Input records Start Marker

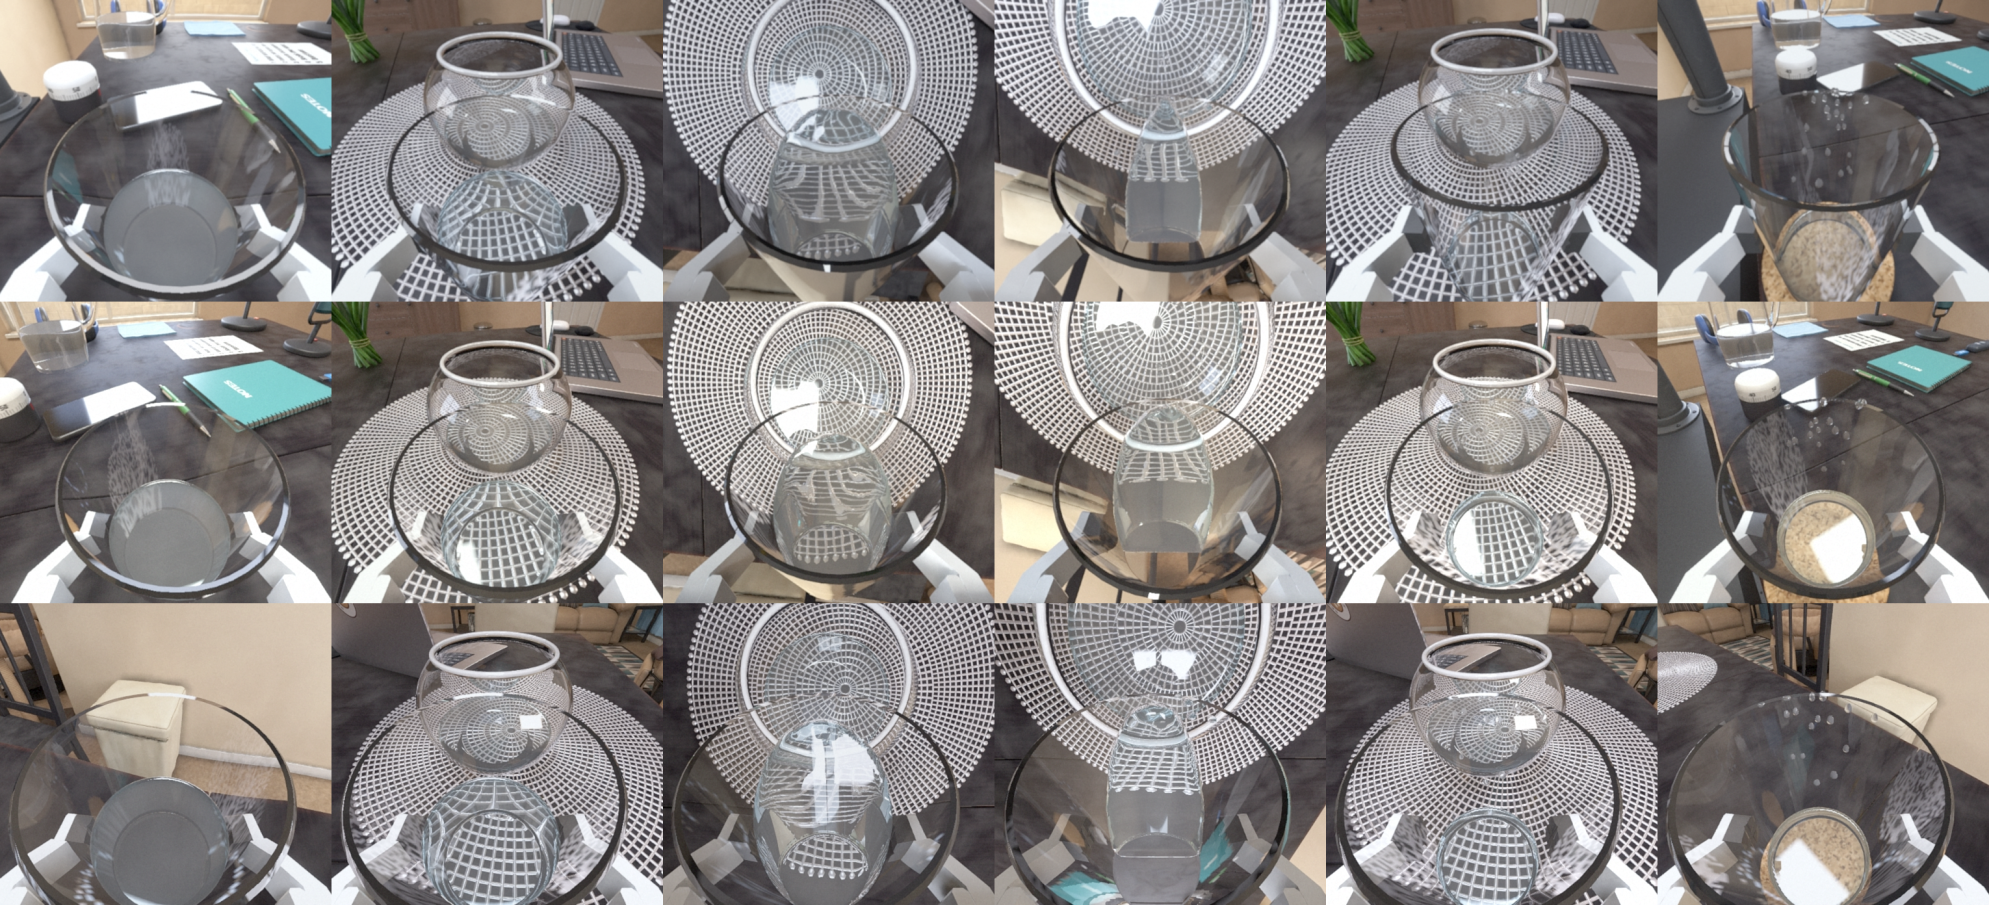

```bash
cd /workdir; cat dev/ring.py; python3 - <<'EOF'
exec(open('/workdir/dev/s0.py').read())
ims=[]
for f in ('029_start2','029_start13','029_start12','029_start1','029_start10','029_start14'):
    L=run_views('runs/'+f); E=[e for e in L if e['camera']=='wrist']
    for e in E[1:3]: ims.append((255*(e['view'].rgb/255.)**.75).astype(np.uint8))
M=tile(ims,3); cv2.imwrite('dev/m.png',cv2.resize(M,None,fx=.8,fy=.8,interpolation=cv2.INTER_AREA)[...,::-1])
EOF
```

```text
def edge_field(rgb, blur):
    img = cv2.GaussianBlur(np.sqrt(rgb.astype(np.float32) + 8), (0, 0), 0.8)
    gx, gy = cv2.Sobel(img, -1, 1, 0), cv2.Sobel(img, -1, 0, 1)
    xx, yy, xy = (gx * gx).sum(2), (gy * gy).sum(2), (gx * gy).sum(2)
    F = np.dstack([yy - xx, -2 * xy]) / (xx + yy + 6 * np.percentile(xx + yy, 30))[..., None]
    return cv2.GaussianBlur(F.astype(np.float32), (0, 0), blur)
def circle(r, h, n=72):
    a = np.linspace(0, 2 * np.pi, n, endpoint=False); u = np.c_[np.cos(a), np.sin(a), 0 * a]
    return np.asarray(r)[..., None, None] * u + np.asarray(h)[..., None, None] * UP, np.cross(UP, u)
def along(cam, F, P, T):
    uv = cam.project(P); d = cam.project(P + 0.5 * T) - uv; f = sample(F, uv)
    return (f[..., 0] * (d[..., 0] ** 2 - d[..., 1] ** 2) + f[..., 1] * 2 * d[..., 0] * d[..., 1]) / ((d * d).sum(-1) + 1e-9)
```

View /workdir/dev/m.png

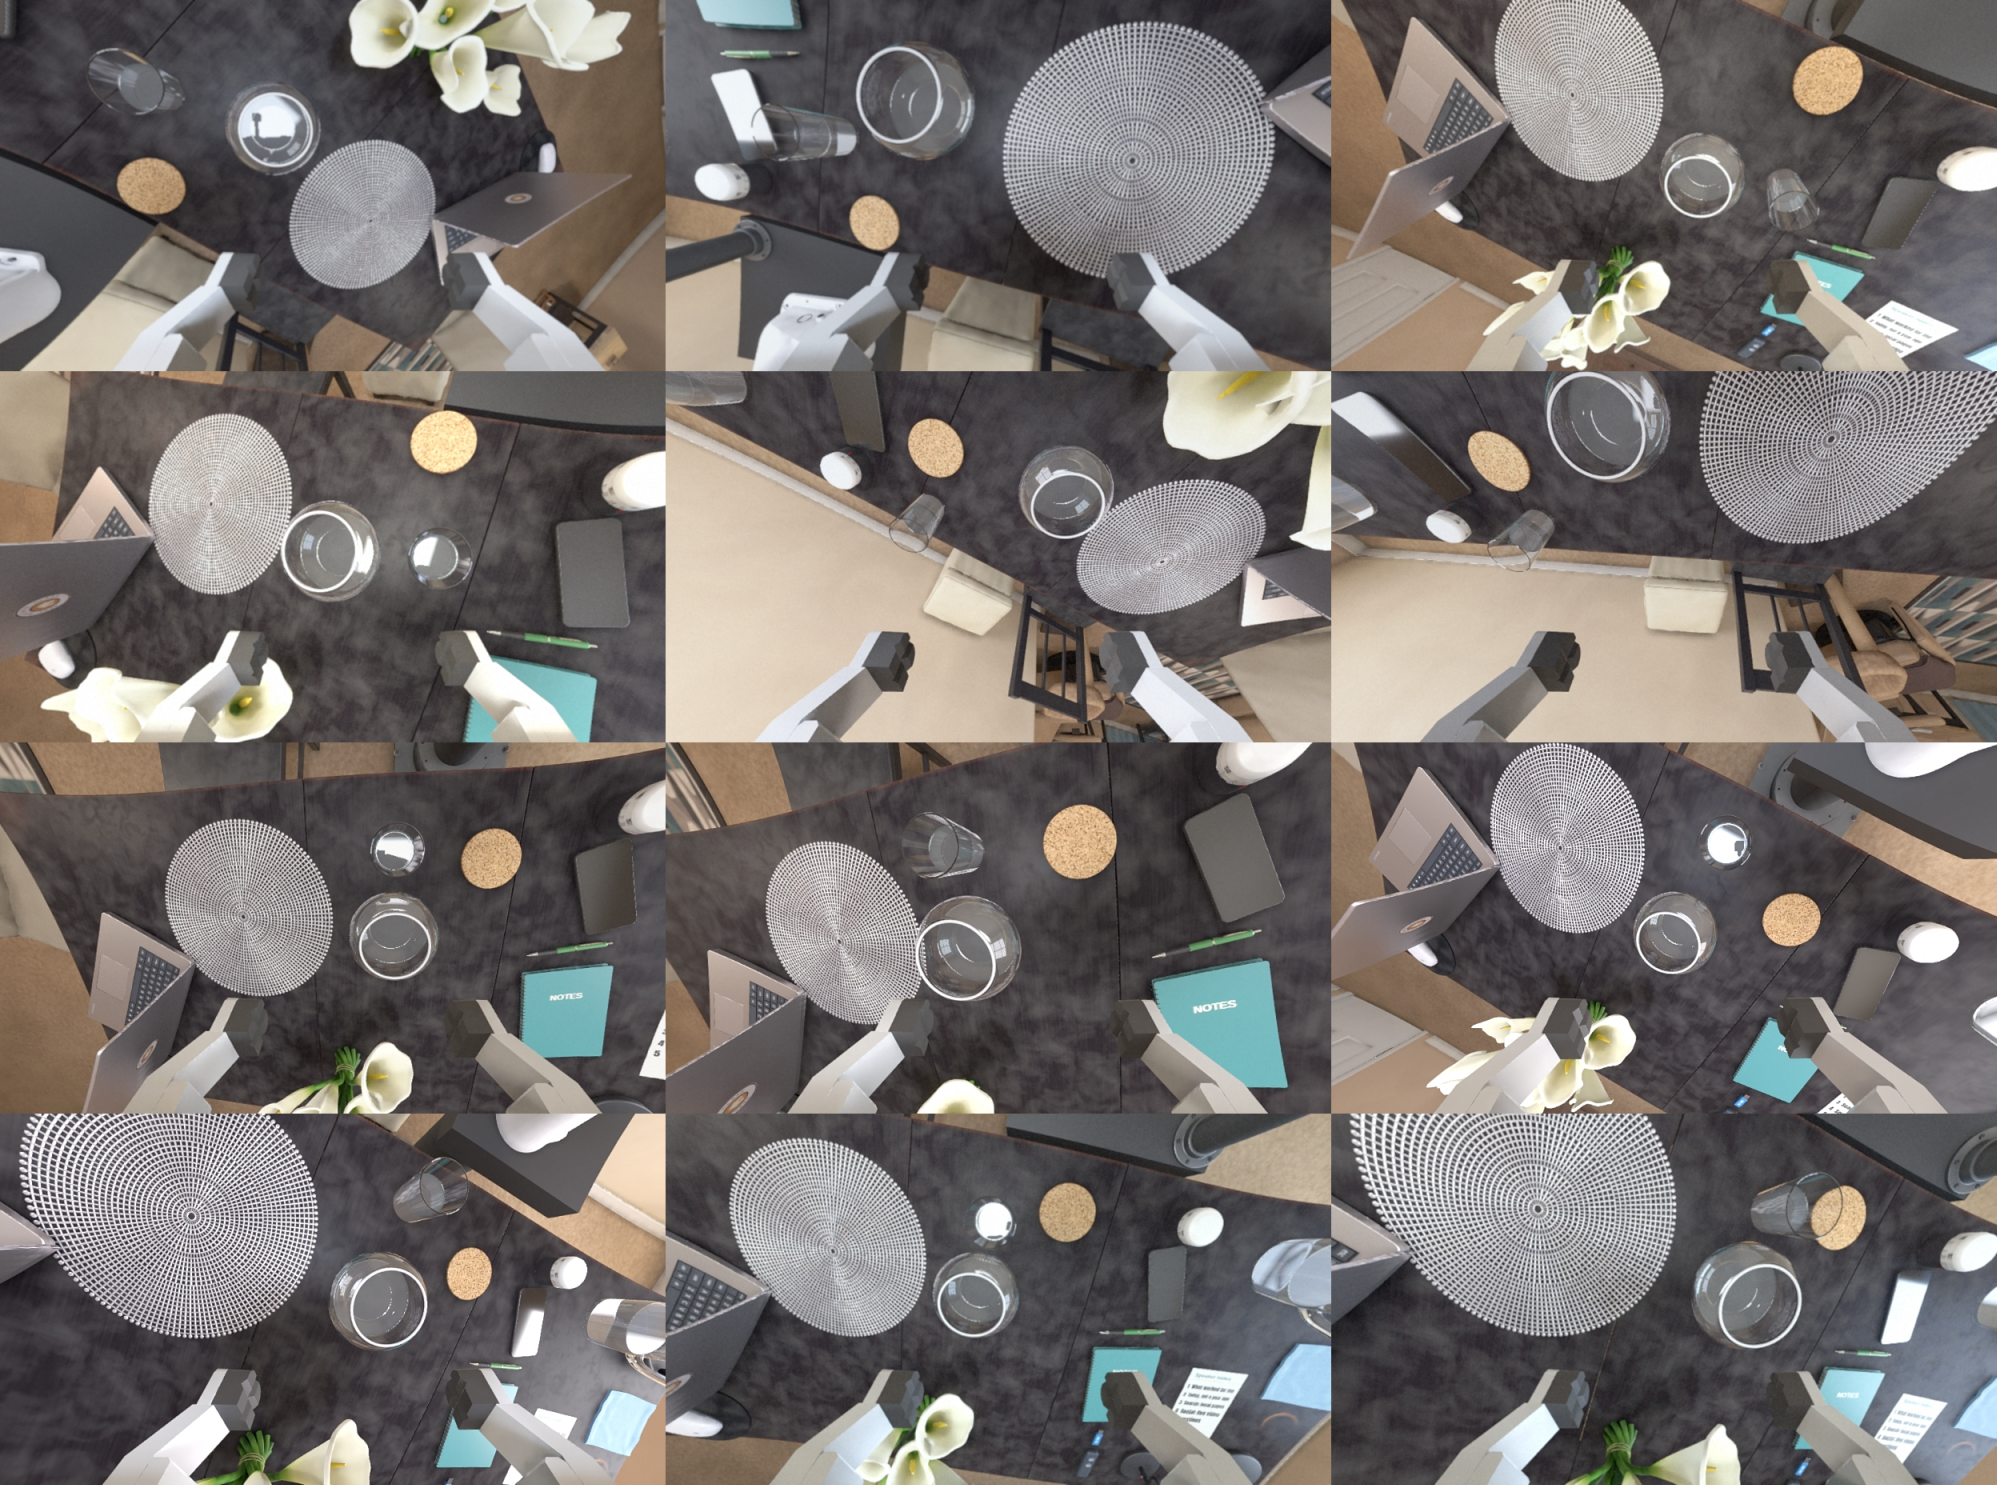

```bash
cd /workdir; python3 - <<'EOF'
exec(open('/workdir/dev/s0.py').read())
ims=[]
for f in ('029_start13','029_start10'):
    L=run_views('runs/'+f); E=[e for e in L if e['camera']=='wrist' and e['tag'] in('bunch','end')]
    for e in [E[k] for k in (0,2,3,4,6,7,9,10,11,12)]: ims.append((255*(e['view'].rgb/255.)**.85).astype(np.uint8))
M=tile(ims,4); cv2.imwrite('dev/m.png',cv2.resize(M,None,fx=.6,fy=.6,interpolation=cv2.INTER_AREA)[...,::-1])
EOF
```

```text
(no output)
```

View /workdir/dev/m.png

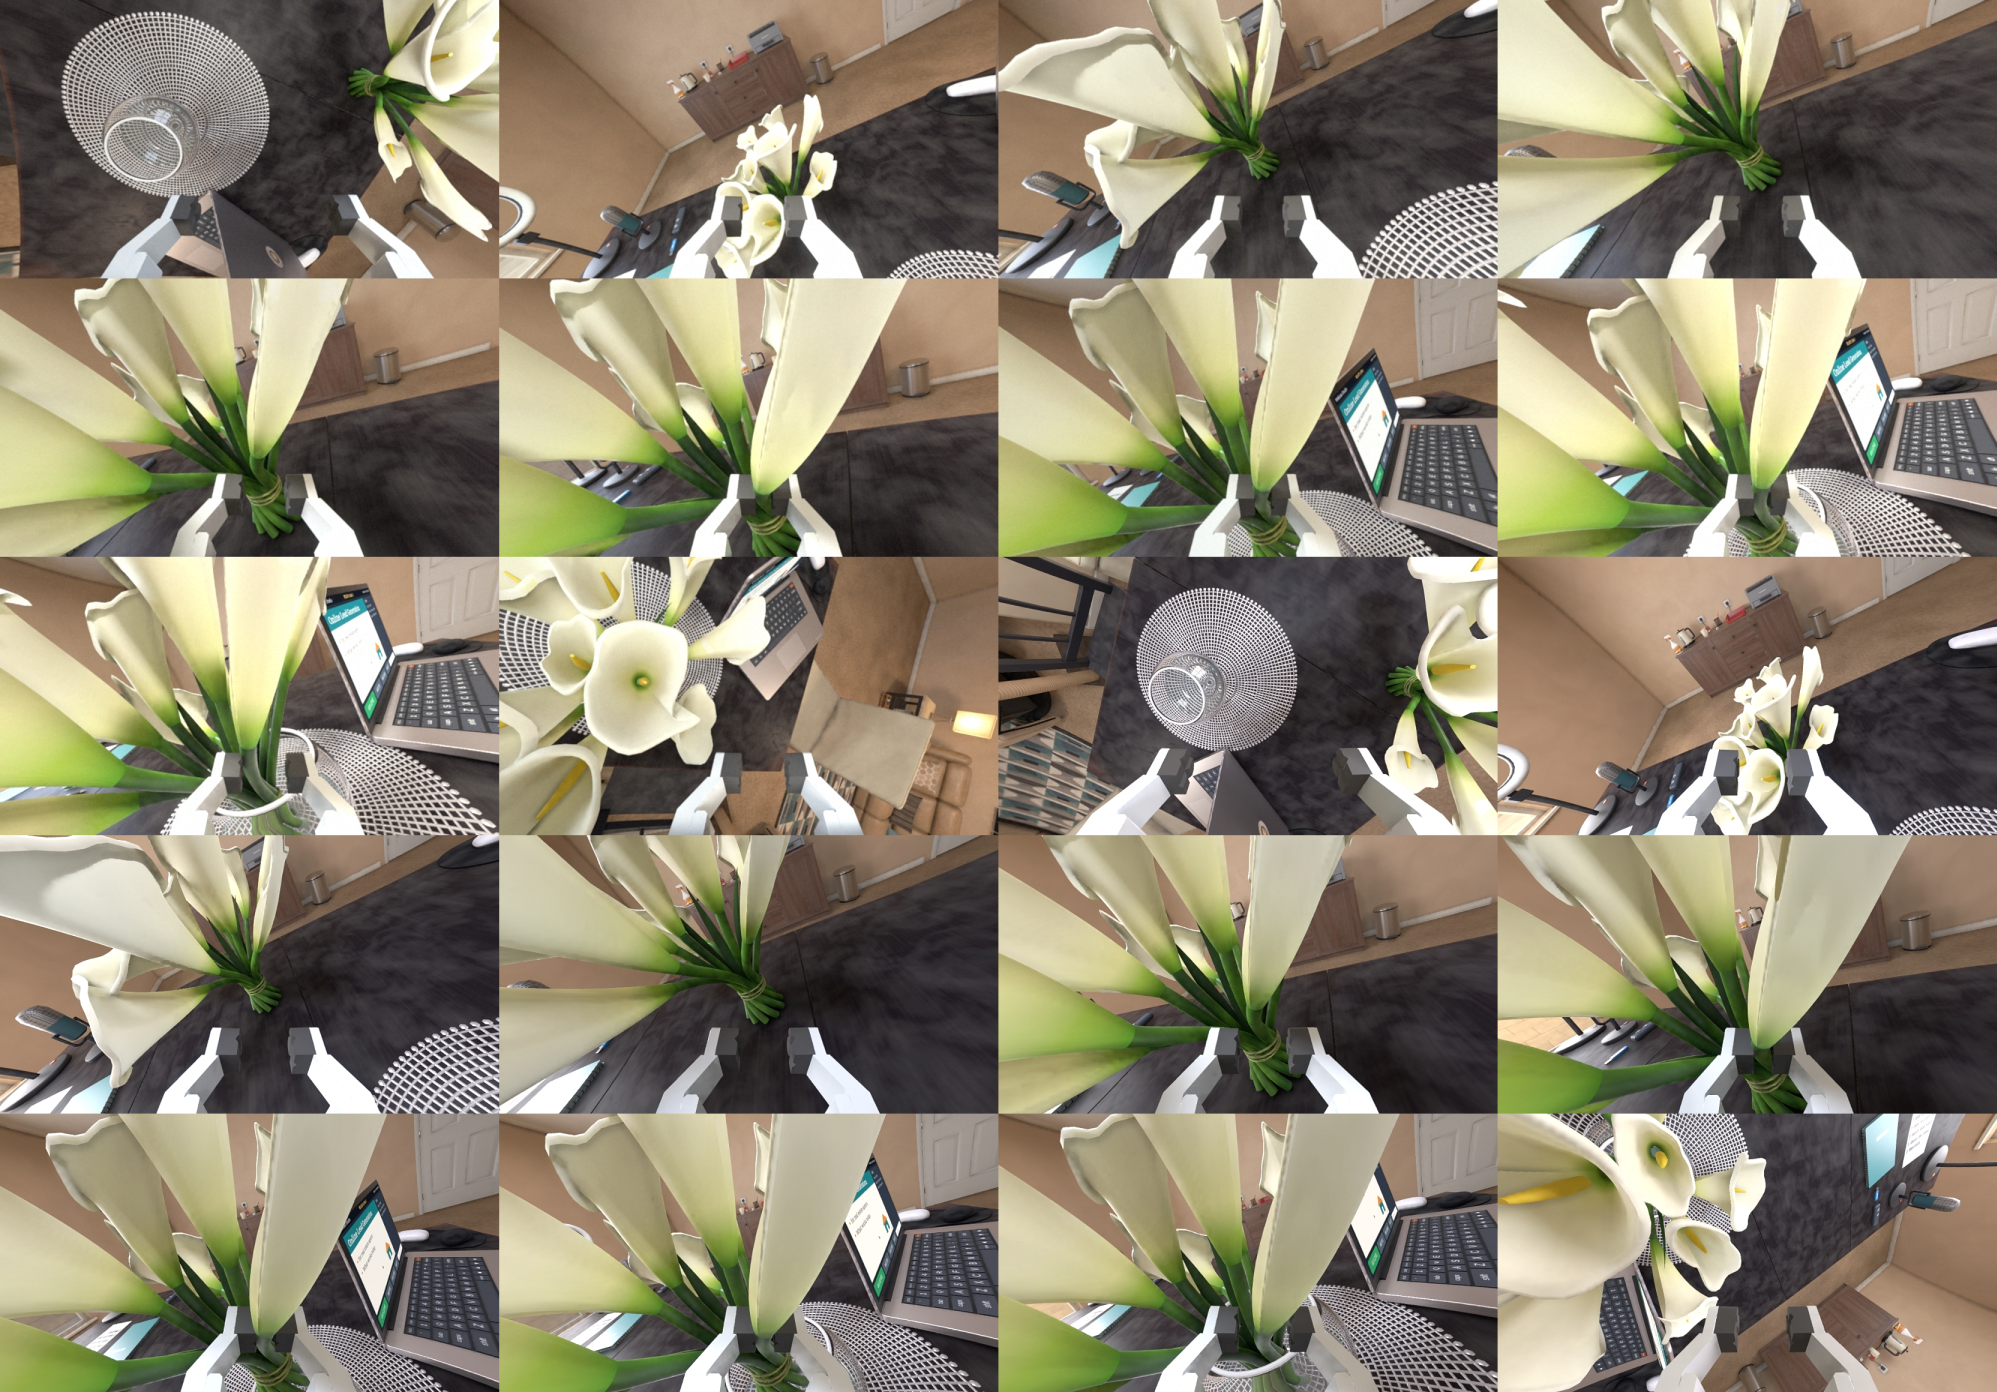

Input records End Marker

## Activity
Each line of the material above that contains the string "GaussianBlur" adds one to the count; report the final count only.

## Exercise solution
2